Bilindiği üzere Türk Ceza Kanunu’nun 2’nci maddesinde “Kanunun açıkça suç saymadığı bir fiil için kimseye ceza verilemez ve güvenlik tedbiri uygulanamaz” hükmü yer almaktadır. Buna göre, ülkemizde yürürlükte bulunan herhangi bir mevzuat hükmünde sanal para alım ve satım işlemlerinin cezai müeyyideye tabi olacağına dair hüküm bulunmamaktadır. Bu sebeple, kripto paralar üretmek, tahsil aracı olarak kabul etmek ve ticari ile iştigal etmek veya bu konularla ilgili ticari bir organizasyon içerisine girmek herhangi bir suç tanımı içerisinde değerlendirilmemiştir.

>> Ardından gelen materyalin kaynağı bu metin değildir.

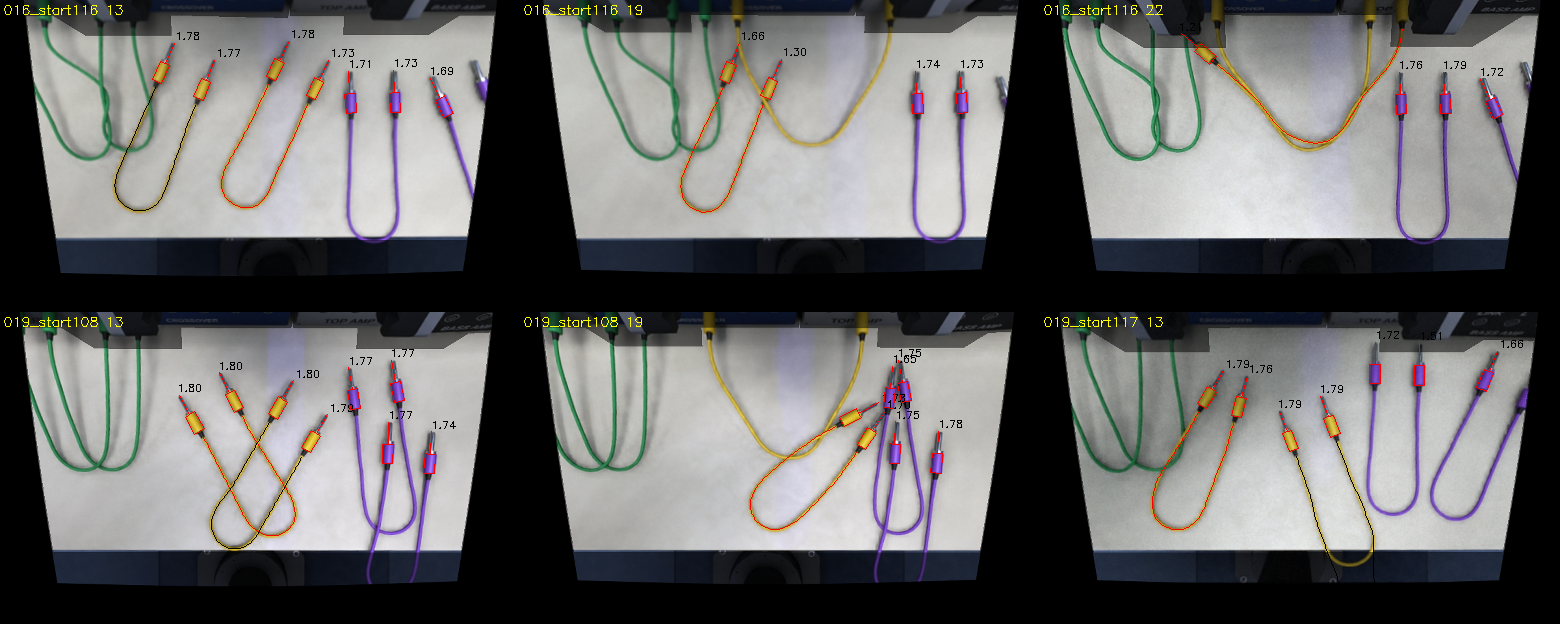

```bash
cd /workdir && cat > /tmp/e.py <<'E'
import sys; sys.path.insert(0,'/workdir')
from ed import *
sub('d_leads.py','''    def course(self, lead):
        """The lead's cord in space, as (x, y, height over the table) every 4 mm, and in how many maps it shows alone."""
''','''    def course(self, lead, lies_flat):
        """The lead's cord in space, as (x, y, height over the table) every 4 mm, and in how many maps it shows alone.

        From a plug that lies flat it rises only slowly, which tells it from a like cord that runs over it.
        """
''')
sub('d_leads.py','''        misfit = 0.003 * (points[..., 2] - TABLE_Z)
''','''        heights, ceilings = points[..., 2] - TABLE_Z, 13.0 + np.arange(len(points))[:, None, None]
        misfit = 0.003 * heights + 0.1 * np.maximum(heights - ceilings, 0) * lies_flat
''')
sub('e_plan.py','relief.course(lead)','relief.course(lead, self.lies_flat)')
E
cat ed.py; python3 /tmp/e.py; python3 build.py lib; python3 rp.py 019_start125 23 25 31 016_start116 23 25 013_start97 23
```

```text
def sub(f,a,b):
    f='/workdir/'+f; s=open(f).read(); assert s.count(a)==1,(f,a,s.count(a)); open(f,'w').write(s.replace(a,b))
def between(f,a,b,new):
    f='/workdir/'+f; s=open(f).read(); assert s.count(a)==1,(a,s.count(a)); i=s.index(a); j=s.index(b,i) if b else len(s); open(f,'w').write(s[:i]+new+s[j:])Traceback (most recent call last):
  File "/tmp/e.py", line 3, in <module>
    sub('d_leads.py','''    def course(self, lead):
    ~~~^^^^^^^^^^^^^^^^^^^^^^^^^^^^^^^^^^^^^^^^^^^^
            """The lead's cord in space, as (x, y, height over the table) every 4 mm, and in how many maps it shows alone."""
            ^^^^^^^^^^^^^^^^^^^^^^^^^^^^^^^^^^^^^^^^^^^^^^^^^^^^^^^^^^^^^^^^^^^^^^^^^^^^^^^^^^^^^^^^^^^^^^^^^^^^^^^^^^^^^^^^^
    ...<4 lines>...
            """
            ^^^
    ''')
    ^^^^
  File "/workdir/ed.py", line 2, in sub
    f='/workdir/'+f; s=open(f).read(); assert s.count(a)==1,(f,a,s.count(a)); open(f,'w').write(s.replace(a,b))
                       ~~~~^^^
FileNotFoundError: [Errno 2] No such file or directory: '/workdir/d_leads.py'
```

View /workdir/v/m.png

Kripto paraların muhasebeleştirilmesi konusunda öncelikli olarak kripto varlıkların hangi finansal kalem olarak tanımlanacağı konusunda tartışmalar mevcuttur. Kripto varlıklar para mıdır, yoksa gayrimaddi bir varlık mıdır sorusu uzun dönemdir gündemi meşgul etmektedir. Bu doğrultuda şahsi görüşümüz kripto paraların herhangi bir ülke merkez bankasının izni dahilinde çıkarılmıyor olması, herhangi bir ulusal otorite tarafından kontrol edilmiyor olması gibi sebeplerde göz önünde bulundurularak kripto paraların bir para cinsi olmadığı para karşılığı olan gayrimaddi bir mal olduğu yönündedir. Ülkemizdeki KDV mevzuatında her türlü mal ve hizmet teslimleri KDV’nin konusuna girdiğinden ve Kripto paralar işlemleri KDV istisnalarında sayılmadığından Kripto paralar işlemleri ile uğraşan bir şirket ya da işletmenin doğabilecek bir vergi incelemesinde yüksek tutarlı KDV cezaları ile karşı karşıya kalması açısından yoruma açık bir hukuki yapı bulunmaktadır.
Konuya mevzuat çerçevesinde bakacak olursak, Merkez Bankası mevzuatı para tanımı için bir devlet teşekkülü bünyesinde basılma şartını koyduğundan şahsi kanaatimiz kripto varlıkların gayrimaddi hak olarak değerlendirilmesi gerektiği yönündedir. Bu sebeple kripto varlıkların gayrimaddi hak bedeli olarak muhasebeleştirilmesi ve raporlanması konusunda maddi olmayan bir gayrimaddi hak olduğu ve fiyatlarındaki değişiminde kambiyo kar ve zararı gibi değerlendirilmesi görüşünü taşımaktayız.